With the rise of new hubs around the globe against a backdrop of economic developments, globalisation and digitalisation, venture capitalists require a different approach. Traditionally, investors were centred around San Francisco and Tel Aviv. Shifts in start-up activity should result in different sourcing strategies for investors. First of all, local presence cannot be underestimated, especially for smaller firms which do not have the brand to receive good quality inbound deals. Physical presence increases the visibility of a firm and enables it to gain local knowledge. Secondly, building an online brand and network increases the chances of finding the next big deal. Start-ups are not only interested in cash, but are also looking for a ‘thought-leading’ venture capitalist that can foster their growth by leveraging its network and expertise to accomplish their goals. Being present, online and offline, improves deal quality and increases diversification within funds’ portfolios.

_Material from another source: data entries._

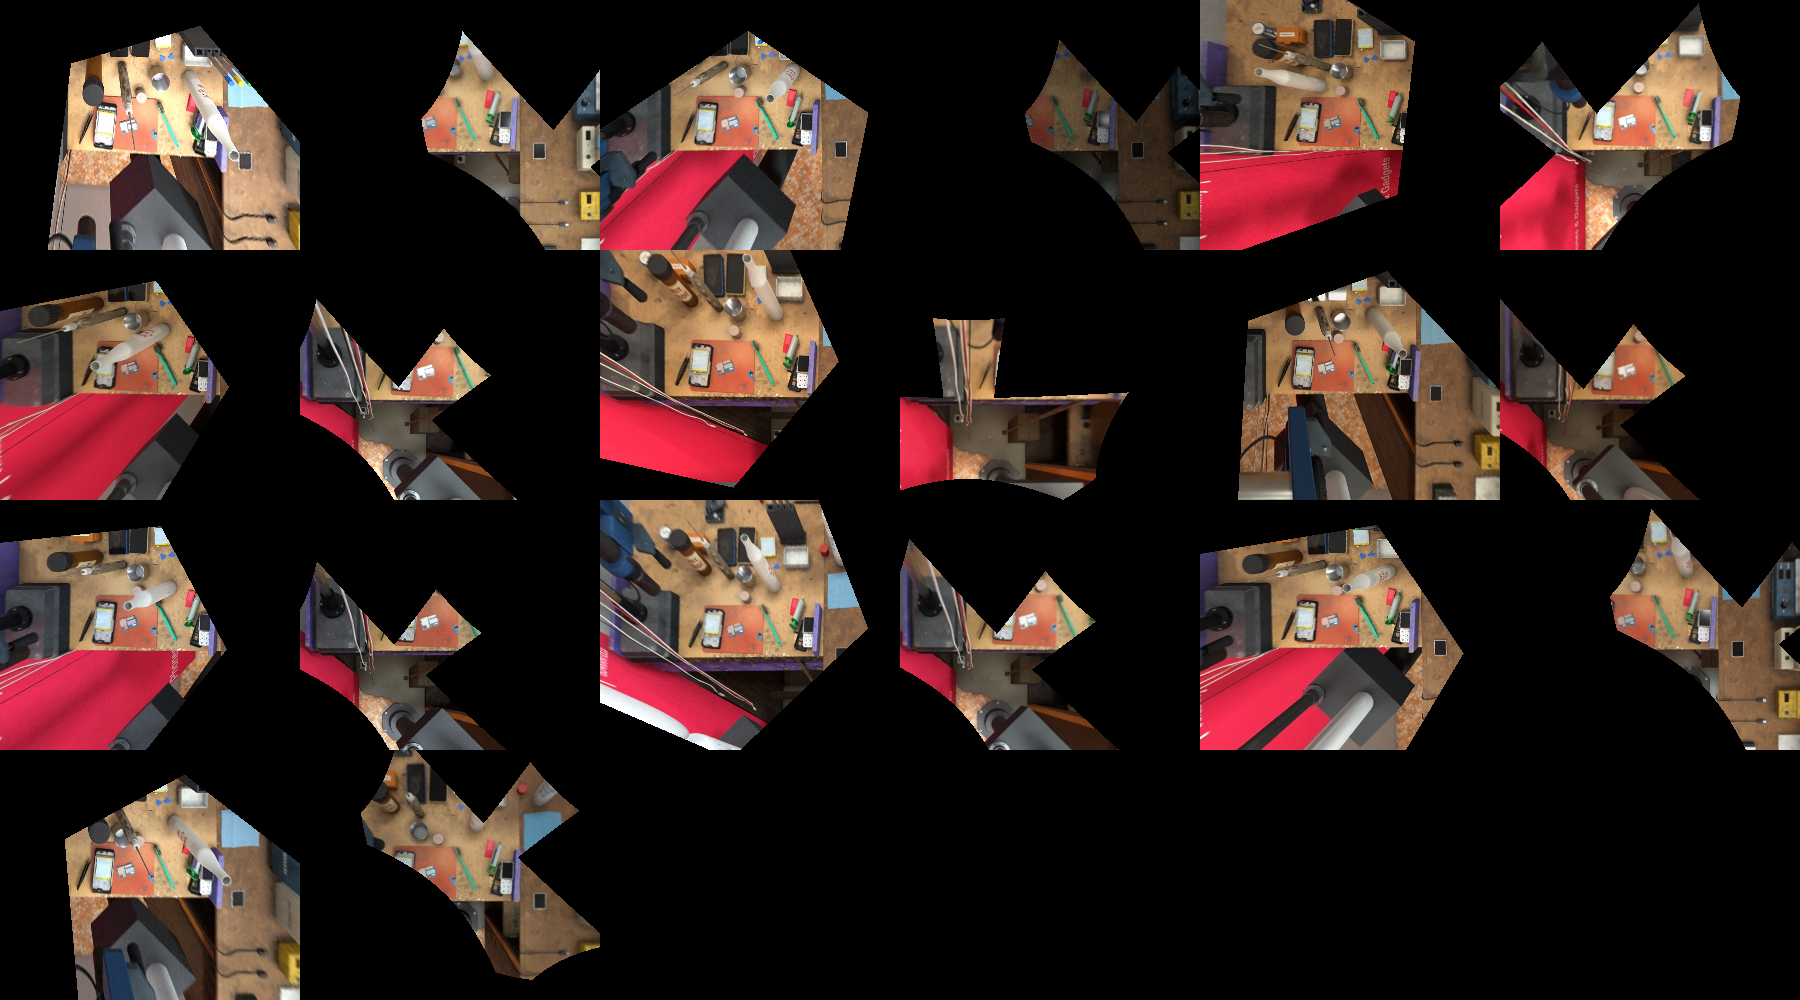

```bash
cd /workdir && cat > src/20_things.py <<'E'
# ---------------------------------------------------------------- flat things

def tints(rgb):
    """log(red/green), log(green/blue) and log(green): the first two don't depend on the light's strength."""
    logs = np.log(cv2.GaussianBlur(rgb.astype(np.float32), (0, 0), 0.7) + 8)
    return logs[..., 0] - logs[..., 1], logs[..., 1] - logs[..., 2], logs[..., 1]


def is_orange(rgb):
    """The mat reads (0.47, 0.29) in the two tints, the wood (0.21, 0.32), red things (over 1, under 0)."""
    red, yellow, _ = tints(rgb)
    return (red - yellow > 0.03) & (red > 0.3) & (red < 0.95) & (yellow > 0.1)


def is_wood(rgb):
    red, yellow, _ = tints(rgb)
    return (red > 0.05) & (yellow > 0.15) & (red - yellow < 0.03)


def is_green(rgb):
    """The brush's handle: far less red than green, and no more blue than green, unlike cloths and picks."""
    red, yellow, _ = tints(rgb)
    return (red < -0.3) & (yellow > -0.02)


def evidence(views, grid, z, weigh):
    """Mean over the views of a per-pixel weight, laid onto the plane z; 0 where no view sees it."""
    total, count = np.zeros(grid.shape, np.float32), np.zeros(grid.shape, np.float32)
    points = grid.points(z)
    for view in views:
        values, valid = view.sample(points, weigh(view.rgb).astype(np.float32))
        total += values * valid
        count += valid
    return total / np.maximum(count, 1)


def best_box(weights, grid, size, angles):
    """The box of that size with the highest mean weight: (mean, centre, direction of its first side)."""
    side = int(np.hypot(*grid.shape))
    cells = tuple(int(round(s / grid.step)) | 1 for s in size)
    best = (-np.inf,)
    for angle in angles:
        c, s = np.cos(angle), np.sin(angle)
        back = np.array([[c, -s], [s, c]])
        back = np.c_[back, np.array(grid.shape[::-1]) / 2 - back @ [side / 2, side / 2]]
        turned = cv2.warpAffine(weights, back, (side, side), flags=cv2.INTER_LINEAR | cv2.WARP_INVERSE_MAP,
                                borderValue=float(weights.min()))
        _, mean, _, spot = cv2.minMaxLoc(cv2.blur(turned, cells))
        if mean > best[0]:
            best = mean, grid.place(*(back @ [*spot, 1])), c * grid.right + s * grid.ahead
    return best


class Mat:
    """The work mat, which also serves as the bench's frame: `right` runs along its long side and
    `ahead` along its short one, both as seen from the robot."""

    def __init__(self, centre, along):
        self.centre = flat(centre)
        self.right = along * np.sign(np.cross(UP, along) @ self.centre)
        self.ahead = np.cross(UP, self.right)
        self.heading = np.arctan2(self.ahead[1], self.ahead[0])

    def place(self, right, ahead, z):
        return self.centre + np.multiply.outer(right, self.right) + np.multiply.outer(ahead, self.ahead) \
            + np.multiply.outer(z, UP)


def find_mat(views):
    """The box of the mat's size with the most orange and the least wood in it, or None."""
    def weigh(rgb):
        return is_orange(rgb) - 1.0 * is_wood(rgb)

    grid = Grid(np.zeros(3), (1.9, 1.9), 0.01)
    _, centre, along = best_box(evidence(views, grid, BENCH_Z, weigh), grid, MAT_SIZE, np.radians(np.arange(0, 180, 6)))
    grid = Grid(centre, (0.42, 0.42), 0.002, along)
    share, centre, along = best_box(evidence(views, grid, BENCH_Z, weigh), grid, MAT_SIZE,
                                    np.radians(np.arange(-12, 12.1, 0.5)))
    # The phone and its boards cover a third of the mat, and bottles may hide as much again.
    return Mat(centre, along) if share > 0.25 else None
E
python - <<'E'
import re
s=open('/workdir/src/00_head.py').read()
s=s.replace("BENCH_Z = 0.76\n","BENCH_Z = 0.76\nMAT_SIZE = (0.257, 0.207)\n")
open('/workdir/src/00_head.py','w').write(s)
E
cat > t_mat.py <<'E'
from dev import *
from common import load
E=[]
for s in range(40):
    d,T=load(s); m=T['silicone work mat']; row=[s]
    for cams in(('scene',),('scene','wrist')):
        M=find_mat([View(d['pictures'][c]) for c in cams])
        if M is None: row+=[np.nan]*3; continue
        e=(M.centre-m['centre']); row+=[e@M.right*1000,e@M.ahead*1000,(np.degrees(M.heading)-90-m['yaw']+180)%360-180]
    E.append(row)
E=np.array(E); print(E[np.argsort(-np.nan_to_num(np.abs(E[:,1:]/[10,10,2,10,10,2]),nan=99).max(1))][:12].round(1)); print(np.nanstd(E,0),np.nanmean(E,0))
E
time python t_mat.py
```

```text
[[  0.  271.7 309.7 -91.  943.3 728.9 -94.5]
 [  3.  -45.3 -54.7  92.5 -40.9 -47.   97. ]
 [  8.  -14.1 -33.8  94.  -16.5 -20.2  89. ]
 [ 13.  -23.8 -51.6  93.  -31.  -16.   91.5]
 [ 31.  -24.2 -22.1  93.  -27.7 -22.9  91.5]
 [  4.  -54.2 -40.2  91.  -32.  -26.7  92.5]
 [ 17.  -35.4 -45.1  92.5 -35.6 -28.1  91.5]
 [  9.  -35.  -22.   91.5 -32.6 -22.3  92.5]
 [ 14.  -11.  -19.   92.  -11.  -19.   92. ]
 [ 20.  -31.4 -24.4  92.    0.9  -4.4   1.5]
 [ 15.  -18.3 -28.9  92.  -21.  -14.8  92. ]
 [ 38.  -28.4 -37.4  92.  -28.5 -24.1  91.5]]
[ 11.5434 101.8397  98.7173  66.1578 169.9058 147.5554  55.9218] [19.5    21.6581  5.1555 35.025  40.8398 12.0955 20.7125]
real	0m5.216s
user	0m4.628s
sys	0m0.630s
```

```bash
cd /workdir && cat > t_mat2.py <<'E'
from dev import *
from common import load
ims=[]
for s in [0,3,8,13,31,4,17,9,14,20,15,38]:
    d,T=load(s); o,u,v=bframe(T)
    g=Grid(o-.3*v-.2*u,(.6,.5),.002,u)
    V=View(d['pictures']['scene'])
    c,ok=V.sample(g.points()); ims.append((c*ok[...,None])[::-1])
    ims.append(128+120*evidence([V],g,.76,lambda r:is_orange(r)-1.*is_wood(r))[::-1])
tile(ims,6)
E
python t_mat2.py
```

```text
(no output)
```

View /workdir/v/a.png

A growing middle class of consumers and the forthcoming digitalisation of this consumer group will lead to a diversification in venture capital around the world. In the past decade, we have seen the first signs of growing hotspots in areas other than traditional ones. This will only increase over the coming years. These developments will help B2C models in emerging markets because of their need for large domestic markets. B2B players are no longer limited to a handful of hotspots in the US and Europe. Globalisation and digitalisation have had a serious impact on selecting location. The upside of being as close as possible to the ‘heat’ no longer outweighs the downsides of expensive labour, housing and office space. As long as there is access to talent, companies have a much wider range of locations to choose from compared to a decade ago. Therefore, sourcing for investors will never be the same.